Operação Lei Seca para motocicletas termina com cinco prisões e 26 veículos removidos em Várzea Grande

Publicado

em

GGI-SESP

 

Uma operação da Lei Seca voltada exclusivamente para motocicletas, realizada na noite desta quarta-feira (28.1), em Várzea Grande, terminou com cinco prisões. Do total, uma foi por embriaguez ao volante, três por adulteração de veículo e uma por guarda ou transporte de droga para consumo pessoal. As abordagens ocorreram na Rua Iara, no bairro Jardim Glória.

De acordo com o relatório do Gabinete de Gestão Integrada (GGI), da Secretaria de Estado de Segurança Pública (Sesp-MT), 62 veículos foram fiscalizados durante a ação. Além das prisões, 30 multas foram aplicadas e 26 motocicletas removidas ao pátio.

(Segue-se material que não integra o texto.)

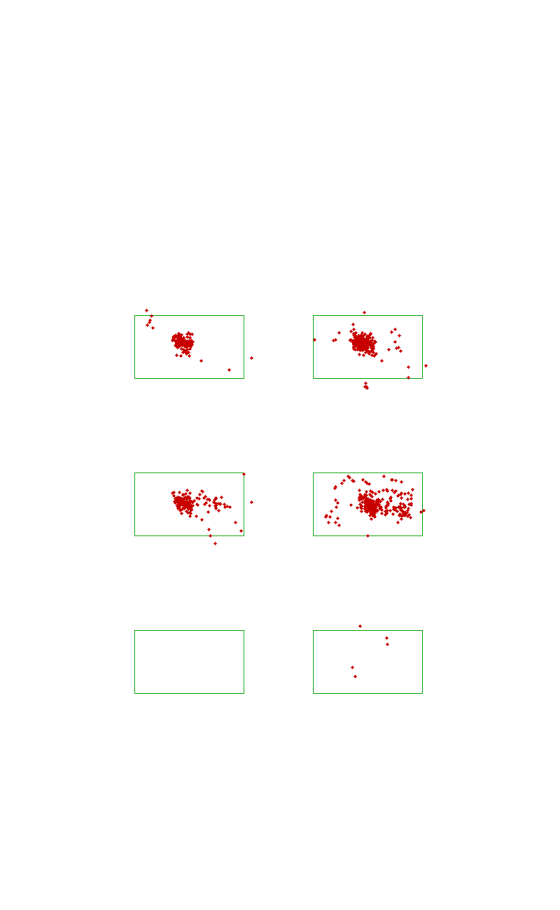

Ao todo, a operação expediu 54 Autos de Infração de Trânsito (AIT). Desses, 19 foram por falta de licenciamento ou registro do veículo e 13 por ausência da Carteira Nacional de Habilitação (CNH). As demais infrações se referem a irregularidades diversas previstas no Código de Trânsito Brasileiro (CTB).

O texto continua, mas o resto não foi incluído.